Mass Effect will contain an entirely revamped conversation system. In past Bioware games, the player would scroll through a list of possible responses, seeing the exact text that the character has to choose from. Walters and Laidlaw gave a brief demonstration of how Mass Effect has altered this system. In the demo, the game’s main character, Colonel Shepard, is shown speaking with a pointy-headed alien bartender. The bartender tells Shepard that a bribe will not change his mind. Now, instead of the usual list of dialogue choices, a six point radial dial appears on the bottom of the screen. A brief paraphrase of what Shepard will say appears by each point. To select an option, the player simply moves the analog stick in the direction of the desired response. By picking “Threats might”, Shepard drew a blaster pistol and threatened the alien. These paraphrased responses will always be on the same point on the analog stick and the options appear even before the NPC has finished speaking. The hope is that after a little bit of play time, the player will be able to carry on a conversation naturally and without needing to pause and read descriptions. In addition, because the player is not pre-reading every response, dialogue will be new and fresh each time that a player replays the game.

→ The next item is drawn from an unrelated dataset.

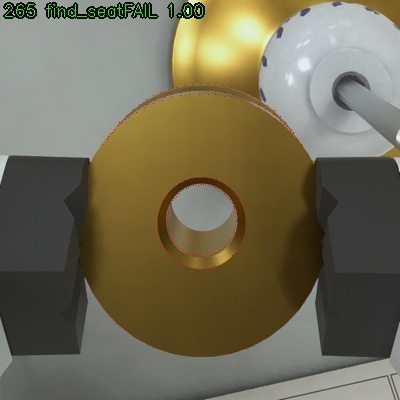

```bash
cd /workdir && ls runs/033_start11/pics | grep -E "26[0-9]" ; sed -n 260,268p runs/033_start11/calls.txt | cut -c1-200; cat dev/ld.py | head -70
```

Following the demonstration was a brief Q&A with the audience. While most of the information shared during the Q&A was simply reiteration of earlier points, it was mentioned that Colonel Shepard will not be the only playable character. While he is a pre-made character, in the vein of Jade Empire, the player will be able to make a completely customized character, changing everything from facial features, to skin color to the sex of the character.

Bioware is one of the industries leaders when it comes to character creation, dialogue and storytelling in games. So far, Mass Effect is looking like a more than worthy addition to their stellar lineage of role playing games.